Успех был полнейший.
Шли мы по коридору, я поддерживала Лизавету Петровну (она еще слаба) и высказывала ей мою радость.
– Для меня болезнь, – говорит она мне, – источник новой силы. После физических страданий я чувствую себя всегда так близко к источнику света и к человеку!
Сегодня мы опять отправились в ту же камеру. Мы не хотели ослаблять вчерашнего доброго настроения во всех больных девушках.
Входим, – и что же мы видим?
На той самой кровати, около которой раздавалось вчера одушевленное слово Лизаветы Петровны, сидит пара: фельдшер и девушка. Он ее обнимает, она хохочет и визжит. Остальные женщины распивают чай. Между ними тоже фельдшер. Несколько фраз, долетевших до нас, были такого сорта, какие я слышала в доме на Сенной. Лизавета Петровна была поражена! Вчера, тут же, все эти женщины выражали такое глубокое раскаяние, и хоть бы одна искра его осталась!

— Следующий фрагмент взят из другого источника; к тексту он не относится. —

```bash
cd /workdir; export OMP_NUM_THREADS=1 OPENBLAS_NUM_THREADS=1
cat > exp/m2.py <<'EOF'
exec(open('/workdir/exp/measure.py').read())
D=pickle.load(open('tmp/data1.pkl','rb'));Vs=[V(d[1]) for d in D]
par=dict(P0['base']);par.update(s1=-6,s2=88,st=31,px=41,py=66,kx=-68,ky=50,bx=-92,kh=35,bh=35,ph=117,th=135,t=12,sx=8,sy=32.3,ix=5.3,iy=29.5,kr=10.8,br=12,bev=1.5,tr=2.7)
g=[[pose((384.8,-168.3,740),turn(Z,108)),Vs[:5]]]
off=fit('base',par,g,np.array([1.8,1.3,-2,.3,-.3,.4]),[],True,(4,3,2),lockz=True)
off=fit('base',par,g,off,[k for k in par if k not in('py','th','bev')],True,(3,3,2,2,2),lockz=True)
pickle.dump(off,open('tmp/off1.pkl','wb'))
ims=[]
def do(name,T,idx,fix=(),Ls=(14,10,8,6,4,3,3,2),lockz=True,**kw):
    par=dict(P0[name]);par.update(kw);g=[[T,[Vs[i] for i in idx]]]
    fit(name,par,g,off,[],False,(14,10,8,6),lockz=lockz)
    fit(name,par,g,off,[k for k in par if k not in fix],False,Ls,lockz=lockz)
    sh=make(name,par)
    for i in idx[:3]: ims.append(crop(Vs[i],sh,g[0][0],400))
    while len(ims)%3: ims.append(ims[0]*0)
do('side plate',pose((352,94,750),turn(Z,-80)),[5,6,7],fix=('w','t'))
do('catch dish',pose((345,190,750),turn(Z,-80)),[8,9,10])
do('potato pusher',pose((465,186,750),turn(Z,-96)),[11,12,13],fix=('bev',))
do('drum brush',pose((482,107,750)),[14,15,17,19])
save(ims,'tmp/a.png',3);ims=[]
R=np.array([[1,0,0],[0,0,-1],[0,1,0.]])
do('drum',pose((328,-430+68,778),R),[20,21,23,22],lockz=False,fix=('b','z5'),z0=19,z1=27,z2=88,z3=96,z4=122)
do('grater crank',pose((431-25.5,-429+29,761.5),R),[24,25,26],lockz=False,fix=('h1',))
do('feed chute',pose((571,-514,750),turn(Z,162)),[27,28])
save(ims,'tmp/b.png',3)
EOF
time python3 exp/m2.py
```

Лизавета Петровна начала говорить. Никто ее не слушал. Все попятились.
Я стояла поодаль… Грешный человек: в первый раз я рассмеялась. Контраст был, в самом деле, крупный. Фигура фельдшера, обнимавшего толстую и курносую девушку, хохотавшую во все горло, после вчерашних евангельских слез!.. Есть что-то в подобных разочарованиях и трагическое, и ужасно смешное.
Или я еще так молода, что нахожу частицу смешного там, где все смерть и роковая трагедия?
Лизавета Петровна удалила фельдшеров. Начала она увещевать девушек.
Точно будто кто их сразу всех перевернул: злые или рассеянные лица, насмешливые улыбки, хихиканье и болтовня.
– Что же, Лизавета Петровна, – заговорила вдруг курносая. – Ведь каждый день нельзя же все "за упокой читать". Мы, известное дело, не окаянные какие-нибудь. Что нам из Священного писания читают, мы тоже понимаем и в Бога верим. А ежели, теперича, каждый день все слезами исходить, так этак ничего и не останется!
Остальная компания фыркнула.
– Как же, Пелагея, – возразила ей Лизавета Петровна дрожащим, почти истерическим голосом, – ты сегодня раскаешься, а завтра опять по-прежнему? Ведь ты не меня, ты Спасителя гневишь!..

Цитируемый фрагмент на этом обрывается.